Legendary American Civil War-era nurse Clara Barton was extraordinary in many ways. Not only was she an important nurse in the US Civil War, she also played a key role in bringing the Red Cross to America. Here, Matt Goolsby follows his first ‘nurses in war’ article on Cornelia Hancock (available here) and tells us about the life of Clara Barton.
Humble Beginnings
The United States was a very agrarian based nation in the early part of the 19th century. Travel and communication were typically slow and arduous.
By the time of the Civil War, the northeast region of the U.S. was experiencing the growing pains of the Industrial Revolution that had started in England in the 1700s. Railroad lines were expanding at an exponential rate as the demand for goods transversed the entire region of the rapidly growing country.

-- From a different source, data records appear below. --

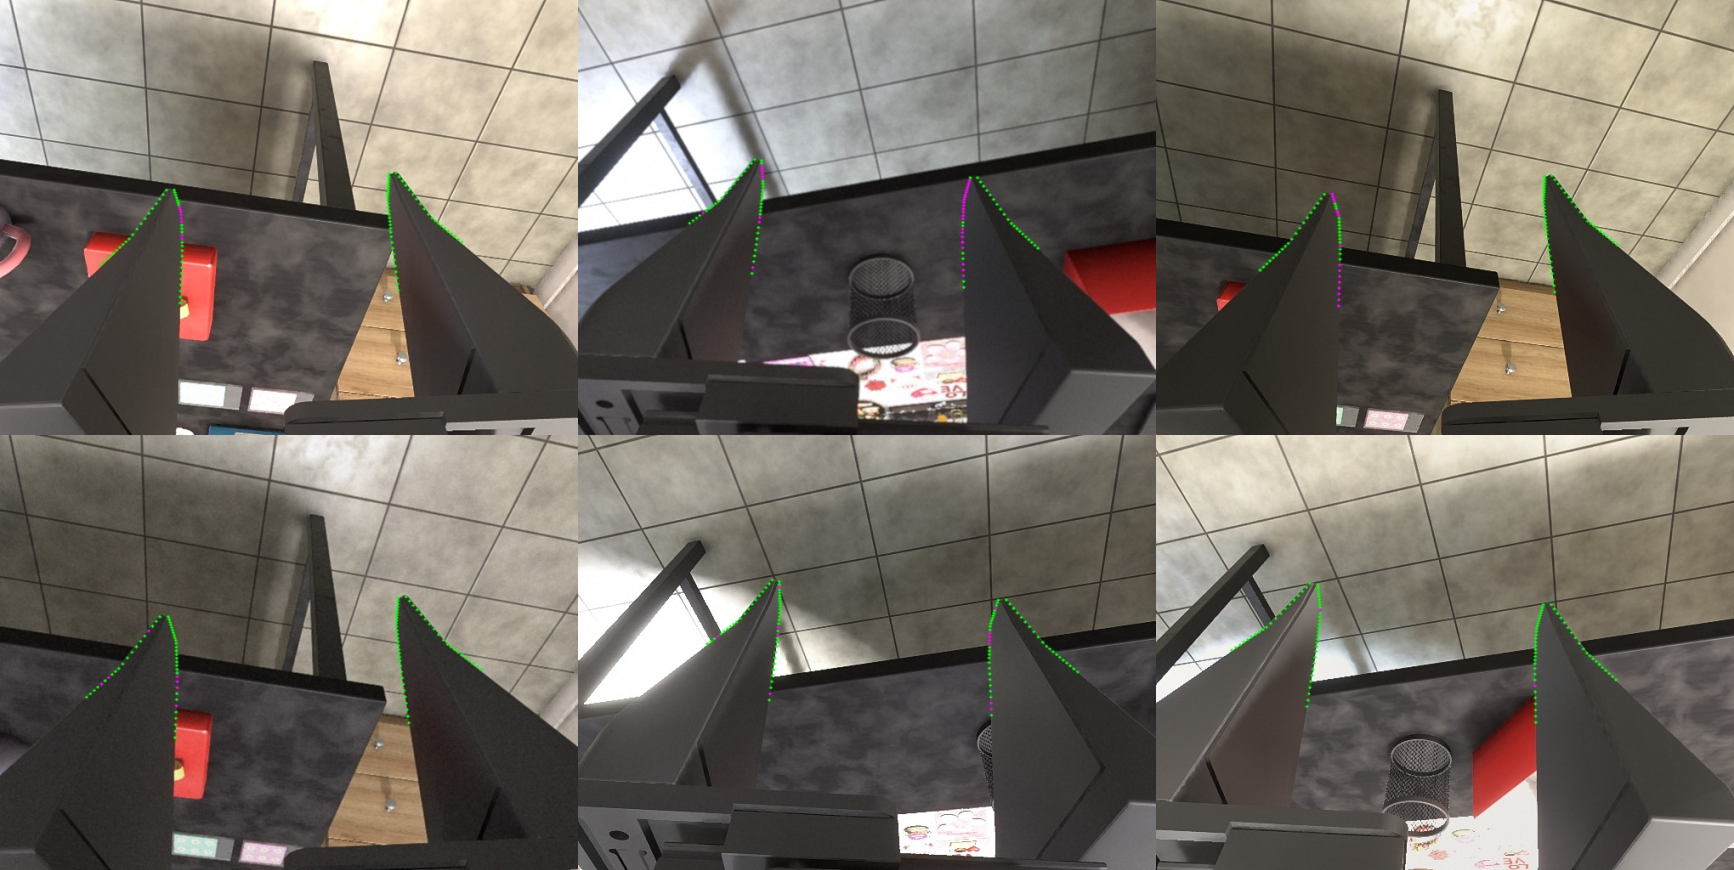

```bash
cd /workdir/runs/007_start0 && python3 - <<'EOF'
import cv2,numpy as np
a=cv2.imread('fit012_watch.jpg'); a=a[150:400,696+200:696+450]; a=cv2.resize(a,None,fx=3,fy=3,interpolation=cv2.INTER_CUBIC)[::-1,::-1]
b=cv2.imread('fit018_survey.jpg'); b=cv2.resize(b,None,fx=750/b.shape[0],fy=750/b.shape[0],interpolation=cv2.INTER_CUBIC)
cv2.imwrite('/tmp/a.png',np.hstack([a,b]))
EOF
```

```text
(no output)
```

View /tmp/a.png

Communication was also becoming a transcontinental medium to rapidly transmit information from one region to another through the use of telegraph lines. Newspapers began publishing stories next day instead of relying on couriers delivering accounts that took days if not weeks to send and receive.
One would assume that the rapidly expanding use of technology and industry would have affected how the medical profession cared for the sick, wounded, and dying soldiers who were the casualties of the Civil War during this time. In reality, it exposed the glaring weaknesses and woeful practices utilized in treatment that spawned a desire for improvement of those who were most vulnerable. Against this backdrop, a formidable leader and role model emerged.
Clarissa Harlowe Barton was born on Christmas Day, 1821 in North Oxford, Massachusetts to Captain Stephen Barton and his wife Sarah Stone. She was the youngest of five children: Dorothy - 17, Stephen - 15, David - 13, and Sally – 10 at the time.
Coming from very unpretentious beginnings, Clara as she was fondly known by, was a timid and shy child. Her elder brother David spent much time with Clara riding horses and enjoying the outdoors which helped to relieve some of the timidity she first felt.
The Barton home where Clara was born still exists to this day in its original location and is a museum to her life and testament to the simple yet solid foundations her family was known for.
The Barton family, whose beginnings can be traced back to 11thcentury England in the Domesday book, otherwise known as: ‘A great survey’ commissioned by William the Conqueror, shows that the family was awarded land due to their loyalty to king and country.
The Barton family in America first appears in 1640 in Salem, Massachusetts after Edward Barton emigrated from England as one of the early colonists. After several moves throughout New England, the Barton family finally settled in North Oxford, Massachusetts and took up daily living with their Universalist religious background.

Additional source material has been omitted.